Moss touched the knife. These people. They covered the city with points. Dozens of points. Hundreds of points. Thousands, probably, of points. Millions of points. They covered the city with points. Each point wobbling in the new dark. There was a jelly over the city, and they had strings with which to section off and slice it.

Moss never tried to think of a modern Jesus, a Jesus today. Such a thing was beyond him. It was beyond everyone. Jesus would be a shock, a violent intervention, a calamity. He would fuck things up. He would terrify all settled minds, petrify the structures. Such a thing, as a man, could not be imagined. This is why people did not believe.

The baby cried. Once. Just a little half wail. Then a gurgle and a cough. Then another half cry or half laugh.

– When Jesus was a boy …

– What?

– When Jesus was a boy. There was trouble.

– Can I put my arms down?

– Yes.

– I’m not religious.

– A boy was found. By the river. He had been beaten. He had been badly beaten. A woman, who was a nurse, she found him. She had not even intended to go that way, but for some reason, when she was walking home after seeing a new mother, she turned to walk by the river. She found this boy. About ten years old. Unconscious. Bleeding. His nose broken. A rib cracked. Bruising. Very bad.

Child put his hands in his pockets. Moss held his eyes.

– Don’t do that, man.

Child took his hands out of his pockets.

– Sorry.

– So she called some men, and they carried him home, and the nurse tended to him and he was OK. He would be OK. And when he woke up the men asked him what had happened. He refused to say. He would not tell them who had beaten him.

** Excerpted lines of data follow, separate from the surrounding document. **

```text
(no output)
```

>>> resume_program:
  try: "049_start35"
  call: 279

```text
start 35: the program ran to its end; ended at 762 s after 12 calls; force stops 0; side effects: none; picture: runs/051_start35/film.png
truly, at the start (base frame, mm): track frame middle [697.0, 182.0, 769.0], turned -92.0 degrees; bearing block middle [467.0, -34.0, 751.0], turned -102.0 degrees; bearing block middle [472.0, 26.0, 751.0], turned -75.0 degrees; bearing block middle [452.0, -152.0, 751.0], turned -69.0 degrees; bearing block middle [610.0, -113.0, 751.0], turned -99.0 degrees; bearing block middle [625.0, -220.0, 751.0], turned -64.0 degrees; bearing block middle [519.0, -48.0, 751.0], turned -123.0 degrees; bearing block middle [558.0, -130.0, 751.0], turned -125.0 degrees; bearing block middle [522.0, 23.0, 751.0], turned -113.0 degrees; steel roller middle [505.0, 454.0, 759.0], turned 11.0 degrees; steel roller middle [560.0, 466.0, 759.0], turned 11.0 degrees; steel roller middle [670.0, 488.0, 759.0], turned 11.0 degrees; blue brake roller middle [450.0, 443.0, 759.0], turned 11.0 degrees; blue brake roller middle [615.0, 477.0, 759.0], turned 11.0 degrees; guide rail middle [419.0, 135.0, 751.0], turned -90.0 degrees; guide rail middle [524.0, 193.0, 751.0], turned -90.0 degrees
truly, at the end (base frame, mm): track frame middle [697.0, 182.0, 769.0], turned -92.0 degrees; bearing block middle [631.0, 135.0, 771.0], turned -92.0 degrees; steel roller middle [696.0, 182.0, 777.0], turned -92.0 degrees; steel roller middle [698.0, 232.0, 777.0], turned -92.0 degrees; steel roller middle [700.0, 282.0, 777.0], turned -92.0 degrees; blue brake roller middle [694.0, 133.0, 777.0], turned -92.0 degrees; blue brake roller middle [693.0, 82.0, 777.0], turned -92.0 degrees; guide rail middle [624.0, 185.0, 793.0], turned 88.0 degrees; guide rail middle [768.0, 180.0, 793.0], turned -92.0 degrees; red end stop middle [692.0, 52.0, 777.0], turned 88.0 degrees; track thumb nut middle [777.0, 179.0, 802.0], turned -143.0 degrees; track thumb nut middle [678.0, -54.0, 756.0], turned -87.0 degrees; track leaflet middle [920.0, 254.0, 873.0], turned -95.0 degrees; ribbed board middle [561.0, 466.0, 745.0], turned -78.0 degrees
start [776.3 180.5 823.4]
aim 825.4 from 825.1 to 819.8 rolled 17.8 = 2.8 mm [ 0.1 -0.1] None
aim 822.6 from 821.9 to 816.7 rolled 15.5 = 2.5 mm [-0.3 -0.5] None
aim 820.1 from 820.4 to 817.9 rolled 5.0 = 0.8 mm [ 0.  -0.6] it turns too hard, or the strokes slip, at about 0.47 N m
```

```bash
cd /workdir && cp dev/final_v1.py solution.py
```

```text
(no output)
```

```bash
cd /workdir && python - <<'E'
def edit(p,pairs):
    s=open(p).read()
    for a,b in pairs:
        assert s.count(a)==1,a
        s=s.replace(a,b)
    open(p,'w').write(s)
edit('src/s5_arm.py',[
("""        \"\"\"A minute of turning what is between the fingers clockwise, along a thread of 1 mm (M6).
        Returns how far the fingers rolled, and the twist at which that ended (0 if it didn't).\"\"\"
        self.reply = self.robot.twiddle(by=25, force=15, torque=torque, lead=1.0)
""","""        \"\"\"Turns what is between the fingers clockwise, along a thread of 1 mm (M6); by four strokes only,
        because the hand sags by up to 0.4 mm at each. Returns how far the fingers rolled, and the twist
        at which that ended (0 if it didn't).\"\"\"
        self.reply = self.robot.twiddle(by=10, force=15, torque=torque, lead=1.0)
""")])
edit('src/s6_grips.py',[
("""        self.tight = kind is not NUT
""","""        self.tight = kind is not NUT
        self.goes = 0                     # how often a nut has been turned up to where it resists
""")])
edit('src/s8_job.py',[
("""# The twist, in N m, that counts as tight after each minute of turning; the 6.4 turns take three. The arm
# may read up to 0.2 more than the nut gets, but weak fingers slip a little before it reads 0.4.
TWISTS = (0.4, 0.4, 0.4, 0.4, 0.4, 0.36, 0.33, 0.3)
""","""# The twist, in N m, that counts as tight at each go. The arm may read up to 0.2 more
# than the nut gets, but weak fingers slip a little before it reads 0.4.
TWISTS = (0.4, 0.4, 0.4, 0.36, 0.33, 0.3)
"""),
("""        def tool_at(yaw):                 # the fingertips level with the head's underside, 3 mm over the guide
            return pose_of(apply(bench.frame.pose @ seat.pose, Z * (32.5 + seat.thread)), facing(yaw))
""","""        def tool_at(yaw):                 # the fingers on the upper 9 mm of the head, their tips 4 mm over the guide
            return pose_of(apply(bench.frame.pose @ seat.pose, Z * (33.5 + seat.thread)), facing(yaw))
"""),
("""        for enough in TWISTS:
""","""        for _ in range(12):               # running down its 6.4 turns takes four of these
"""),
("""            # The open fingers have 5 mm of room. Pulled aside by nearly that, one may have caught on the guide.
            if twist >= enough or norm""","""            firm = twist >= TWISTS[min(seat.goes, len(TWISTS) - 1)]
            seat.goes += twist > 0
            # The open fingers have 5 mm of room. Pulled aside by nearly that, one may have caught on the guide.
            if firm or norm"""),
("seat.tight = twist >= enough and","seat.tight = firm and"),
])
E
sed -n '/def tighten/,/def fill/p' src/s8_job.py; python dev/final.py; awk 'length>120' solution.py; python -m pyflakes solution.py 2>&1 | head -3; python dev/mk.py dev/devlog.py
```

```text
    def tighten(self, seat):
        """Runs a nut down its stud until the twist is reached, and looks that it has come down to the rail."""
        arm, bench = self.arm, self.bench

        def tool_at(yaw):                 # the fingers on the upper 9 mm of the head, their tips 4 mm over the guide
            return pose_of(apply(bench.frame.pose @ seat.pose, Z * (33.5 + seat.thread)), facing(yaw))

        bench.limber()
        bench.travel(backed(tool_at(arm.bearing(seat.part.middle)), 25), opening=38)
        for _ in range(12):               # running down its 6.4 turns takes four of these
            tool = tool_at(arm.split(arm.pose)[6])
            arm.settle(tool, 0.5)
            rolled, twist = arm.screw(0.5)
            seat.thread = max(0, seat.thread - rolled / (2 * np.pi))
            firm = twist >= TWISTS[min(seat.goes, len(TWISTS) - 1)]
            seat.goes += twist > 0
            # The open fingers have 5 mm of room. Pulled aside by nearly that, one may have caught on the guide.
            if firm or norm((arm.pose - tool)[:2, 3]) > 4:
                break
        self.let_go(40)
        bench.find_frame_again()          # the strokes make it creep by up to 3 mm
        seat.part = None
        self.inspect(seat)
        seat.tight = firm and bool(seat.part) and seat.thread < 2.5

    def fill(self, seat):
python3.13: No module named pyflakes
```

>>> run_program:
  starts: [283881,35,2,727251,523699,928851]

– Just let me take the baby, Moss. We have guys who are trained for this sort of thing. You know, talking.

– I thought you wanted me to keep you?

He said nothing. He just nodded.

– Some of the men knew that this boy was a bully. The beaten boy. They knew that he picked on others. They suspected that one of these boys’ older brothers had perhaps wanted to teach him a lesson. They asked around. They learned that recently the beaten boy had been picking on Jesus. Saying things about his mother.

– Moss.

– What?

– Do you even have a gun?

He said nothing. He turned his head and looked back towards the baby.

– You won’t read this story in the gospels.

– No?

– No. This is from the suppositions of the Association.

– The what?

– The suppositions of the Association.

– What association?

– The Association of Christ Sejunct.

– Saint John?

– Sejunct.

– Say junk?

– Sejunct.

– What’s that?

– The Association of Christ Sejunct is an association of Earth-bound sinners who keep alive in our hearts and in our daily lives, with an honest strength and an honest weakness, the solemn consideration of the sublime figure of Jesus our Saviour and Balm, in the years during which he is separated from our knowledge of him – from his circumcision to the age, by the Gospel of Luke, of twelve, when he attends to and questions the teachers in the Temple, and from then until the beginning of his blessed ministry.

Child nodded. He was smiling.

– That’s quite something, he said.

Moss nodded.

– Who is in the Association?

– I am. And my wife. And some others. And you, now, as well. You are in the Association.

– OK. I’m in it? How am I in it?

– Anyone who hears about the Association of Christ Sejunct is in the Association of Christ Sejunct. You will start to wonder. Now it’s in you to wonder. You will wonder, and you will come to believe things. About what else happened. In all those years. The gap in the story.